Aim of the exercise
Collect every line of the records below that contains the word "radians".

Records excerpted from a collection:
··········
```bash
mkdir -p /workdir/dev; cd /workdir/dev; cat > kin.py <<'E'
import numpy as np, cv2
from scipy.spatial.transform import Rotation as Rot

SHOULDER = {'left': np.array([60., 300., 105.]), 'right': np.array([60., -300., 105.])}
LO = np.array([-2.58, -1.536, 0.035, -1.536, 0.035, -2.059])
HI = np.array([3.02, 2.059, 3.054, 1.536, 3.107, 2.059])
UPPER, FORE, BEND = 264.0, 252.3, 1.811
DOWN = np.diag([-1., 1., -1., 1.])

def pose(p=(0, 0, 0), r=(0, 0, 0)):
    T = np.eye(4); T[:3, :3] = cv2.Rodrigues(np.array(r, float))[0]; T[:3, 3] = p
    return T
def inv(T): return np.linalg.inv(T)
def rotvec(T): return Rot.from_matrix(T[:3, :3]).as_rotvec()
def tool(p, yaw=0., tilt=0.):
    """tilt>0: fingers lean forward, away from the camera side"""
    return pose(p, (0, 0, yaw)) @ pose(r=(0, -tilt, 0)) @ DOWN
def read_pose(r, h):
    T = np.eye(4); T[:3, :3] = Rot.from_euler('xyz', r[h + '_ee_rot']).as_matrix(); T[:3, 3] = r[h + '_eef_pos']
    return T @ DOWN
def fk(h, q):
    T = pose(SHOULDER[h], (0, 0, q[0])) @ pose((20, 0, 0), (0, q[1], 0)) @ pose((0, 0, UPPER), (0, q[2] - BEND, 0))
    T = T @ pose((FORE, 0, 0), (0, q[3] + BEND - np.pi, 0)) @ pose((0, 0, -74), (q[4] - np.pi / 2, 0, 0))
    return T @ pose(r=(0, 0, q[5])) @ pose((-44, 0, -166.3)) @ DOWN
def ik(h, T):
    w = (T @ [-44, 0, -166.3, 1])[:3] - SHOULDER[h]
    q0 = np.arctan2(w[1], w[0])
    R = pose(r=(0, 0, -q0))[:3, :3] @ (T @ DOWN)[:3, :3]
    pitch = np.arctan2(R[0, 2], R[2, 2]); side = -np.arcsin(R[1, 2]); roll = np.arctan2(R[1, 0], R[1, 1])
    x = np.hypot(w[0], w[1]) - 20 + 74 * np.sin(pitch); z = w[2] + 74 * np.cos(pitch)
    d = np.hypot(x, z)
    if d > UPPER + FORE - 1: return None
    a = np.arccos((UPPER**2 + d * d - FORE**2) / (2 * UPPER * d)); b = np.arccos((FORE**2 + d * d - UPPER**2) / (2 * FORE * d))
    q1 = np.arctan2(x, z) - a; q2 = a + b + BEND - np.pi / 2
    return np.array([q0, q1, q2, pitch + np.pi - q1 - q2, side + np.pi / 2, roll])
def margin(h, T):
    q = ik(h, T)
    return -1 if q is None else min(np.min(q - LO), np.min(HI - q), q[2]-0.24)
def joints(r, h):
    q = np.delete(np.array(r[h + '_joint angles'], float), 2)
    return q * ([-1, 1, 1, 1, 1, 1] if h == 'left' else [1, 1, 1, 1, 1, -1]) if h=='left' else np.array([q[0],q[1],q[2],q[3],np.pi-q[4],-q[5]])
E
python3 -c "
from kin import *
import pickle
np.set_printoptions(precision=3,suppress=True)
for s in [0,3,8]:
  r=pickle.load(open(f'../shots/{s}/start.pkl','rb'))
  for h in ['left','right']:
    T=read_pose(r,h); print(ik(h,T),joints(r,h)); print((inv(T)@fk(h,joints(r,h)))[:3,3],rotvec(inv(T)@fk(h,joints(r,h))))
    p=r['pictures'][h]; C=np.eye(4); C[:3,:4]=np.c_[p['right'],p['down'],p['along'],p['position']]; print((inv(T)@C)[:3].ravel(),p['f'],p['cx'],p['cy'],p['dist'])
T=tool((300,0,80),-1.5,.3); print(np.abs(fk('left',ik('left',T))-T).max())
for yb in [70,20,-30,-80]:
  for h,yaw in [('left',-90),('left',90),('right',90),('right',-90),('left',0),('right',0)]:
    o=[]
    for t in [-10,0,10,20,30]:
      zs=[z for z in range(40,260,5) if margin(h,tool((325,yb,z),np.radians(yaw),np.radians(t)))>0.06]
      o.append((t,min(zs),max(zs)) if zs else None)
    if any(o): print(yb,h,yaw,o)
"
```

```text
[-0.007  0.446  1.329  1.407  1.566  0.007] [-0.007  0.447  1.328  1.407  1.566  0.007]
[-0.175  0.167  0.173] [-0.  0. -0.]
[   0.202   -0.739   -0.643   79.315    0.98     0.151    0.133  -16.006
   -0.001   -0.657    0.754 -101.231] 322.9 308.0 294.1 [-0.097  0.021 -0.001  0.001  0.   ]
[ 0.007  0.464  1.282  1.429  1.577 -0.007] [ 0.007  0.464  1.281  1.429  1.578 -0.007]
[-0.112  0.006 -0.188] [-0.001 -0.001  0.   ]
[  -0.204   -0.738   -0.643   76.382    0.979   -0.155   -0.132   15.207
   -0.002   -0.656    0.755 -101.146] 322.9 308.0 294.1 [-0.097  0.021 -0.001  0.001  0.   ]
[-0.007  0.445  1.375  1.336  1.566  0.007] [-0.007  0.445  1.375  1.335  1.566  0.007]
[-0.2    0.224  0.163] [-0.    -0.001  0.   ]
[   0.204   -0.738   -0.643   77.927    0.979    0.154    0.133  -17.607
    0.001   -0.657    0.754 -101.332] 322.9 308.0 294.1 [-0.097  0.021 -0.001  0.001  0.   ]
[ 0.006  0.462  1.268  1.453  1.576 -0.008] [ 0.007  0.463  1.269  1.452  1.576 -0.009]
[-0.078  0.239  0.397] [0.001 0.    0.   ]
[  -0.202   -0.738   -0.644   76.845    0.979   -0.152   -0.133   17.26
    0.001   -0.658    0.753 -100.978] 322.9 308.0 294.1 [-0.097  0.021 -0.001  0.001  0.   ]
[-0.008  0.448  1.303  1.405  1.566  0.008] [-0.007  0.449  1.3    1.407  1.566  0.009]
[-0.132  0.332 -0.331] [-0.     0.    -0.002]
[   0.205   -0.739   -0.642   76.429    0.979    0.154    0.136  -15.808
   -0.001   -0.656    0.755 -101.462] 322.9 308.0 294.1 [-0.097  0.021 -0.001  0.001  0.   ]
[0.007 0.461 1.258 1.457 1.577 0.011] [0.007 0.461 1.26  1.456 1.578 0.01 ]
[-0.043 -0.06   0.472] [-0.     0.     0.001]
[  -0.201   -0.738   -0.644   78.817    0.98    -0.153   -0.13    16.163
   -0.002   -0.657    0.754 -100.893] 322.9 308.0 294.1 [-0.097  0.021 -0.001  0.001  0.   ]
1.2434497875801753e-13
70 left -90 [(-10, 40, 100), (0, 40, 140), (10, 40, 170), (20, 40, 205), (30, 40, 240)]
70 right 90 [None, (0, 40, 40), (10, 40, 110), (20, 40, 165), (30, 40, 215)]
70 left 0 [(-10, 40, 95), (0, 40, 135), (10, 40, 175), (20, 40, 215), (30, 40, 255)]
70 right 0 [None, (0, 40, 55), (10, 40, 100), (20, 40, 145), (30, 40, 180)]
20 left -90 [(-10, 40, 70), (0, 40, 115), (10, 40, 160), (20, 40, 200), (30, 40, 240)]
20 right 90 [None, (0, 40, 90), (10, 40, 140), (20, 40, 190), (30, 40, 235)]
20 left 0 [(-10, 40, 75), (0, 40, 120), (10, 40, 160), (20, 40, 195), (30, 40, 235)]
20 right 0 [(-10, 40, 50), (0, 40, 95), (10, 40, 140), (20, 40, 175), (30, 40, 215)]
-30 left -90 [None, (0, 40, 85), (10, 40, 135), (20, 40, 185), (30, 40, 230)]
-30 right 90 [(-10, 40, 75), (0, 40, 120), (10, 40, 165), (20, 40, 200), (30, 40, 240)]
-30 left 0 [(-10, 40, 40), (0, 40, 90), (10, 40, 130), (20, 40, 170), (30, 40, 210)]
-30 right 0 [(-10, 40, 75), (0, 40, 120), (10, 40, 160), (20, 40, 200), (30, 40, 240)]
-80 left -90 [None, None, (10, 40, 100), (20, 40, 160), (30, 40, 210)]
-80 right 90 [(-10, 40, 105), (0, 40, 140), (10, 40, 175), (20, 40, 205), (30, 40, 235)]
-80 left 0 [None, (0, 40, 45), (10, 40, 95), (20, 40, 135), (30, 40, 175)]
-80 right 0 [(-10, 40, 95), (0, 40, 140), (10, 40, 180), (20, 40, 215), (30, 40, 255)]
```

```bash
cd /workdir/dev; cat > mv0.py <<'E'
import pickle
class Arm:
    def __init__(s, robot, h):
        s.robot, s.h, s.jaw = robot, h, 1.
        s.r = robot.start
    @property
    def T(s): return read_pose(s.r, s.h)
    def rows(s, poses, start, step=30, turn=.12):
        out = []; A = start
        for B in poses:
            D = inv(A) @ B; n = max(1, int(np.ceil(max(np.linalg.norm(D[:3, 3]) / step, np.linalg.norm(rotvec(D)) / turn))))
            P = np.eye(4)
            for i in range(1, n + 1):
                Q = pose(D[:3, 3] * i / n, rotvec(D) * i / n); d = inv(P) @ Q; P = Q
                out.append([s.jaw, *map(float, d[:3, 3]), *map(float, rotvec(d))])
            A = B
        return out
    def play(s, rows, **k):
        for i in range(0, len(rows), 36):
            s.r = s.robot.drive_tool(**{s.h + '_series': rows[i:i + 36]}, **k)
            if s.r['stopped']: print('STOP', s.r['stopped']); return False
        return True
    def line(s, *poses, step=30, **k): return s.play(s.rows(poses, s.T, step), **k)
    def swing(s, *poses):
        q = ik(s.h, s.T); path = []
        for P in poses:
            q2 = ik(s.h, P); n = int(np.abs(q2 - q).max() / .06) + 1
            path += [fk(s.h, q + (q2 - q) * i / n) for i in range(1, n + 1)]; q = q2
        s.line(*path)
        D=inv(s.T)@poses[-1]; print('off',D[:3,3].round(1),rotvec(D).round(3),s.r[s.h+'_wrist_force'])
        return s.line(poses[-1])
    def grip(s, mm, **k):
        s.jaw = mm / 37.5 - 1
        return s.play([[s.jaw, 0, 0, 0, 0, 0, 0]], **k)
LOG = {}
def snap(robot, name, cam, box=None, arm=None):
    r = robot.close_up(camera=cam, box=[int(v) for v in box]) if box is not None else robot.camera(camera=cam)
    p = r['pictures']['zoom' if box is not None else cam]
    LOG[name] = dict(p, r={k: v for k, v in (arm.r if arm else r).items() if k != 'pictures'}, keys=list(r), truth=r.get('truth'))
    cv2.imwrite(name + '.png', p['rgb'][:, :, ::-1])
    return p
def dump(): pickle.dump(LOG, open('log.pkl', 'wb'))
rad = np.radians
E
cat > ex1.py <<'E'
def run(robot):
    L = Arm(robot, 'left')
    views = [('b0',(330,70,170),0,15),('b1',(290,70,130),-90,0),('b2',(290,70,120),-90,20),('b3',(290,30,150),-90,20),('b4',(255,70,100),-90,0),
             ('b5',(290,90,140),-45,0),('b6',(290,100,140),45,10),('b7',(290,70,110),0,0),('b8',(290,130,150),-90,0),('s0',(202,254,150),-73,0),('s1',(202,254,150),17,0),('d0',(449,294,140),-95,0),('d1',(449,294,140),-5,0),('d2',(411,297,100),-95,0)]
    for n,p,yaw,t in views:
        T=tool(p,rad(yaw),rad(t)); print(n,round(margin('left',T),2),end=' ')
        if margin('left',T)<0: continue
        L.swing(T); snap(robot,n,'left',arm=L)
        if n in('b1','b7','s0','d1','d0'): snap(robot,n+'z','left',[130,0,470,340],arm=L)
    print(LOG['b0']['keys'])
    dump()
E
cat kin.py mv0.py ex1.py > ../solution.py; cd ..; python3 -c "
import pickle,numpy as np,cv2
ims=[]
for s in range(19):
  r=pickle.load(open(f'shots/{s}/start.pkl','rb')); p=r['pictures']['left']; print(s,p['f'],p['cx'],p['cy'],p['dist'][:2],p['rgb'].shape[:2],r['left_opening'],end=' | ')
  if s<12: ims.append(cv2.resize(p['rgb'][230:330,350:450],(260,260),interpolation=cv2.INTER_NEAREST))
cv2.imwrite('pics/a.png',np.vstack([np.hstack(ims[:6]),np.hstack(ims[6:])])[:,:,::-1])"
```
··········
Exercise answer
      zs=[z for z in range(40,260,5) if margin(h,tool((325,yb,z),np.radians(yaw),np.radians(t)))>0.06]
rad = np.radians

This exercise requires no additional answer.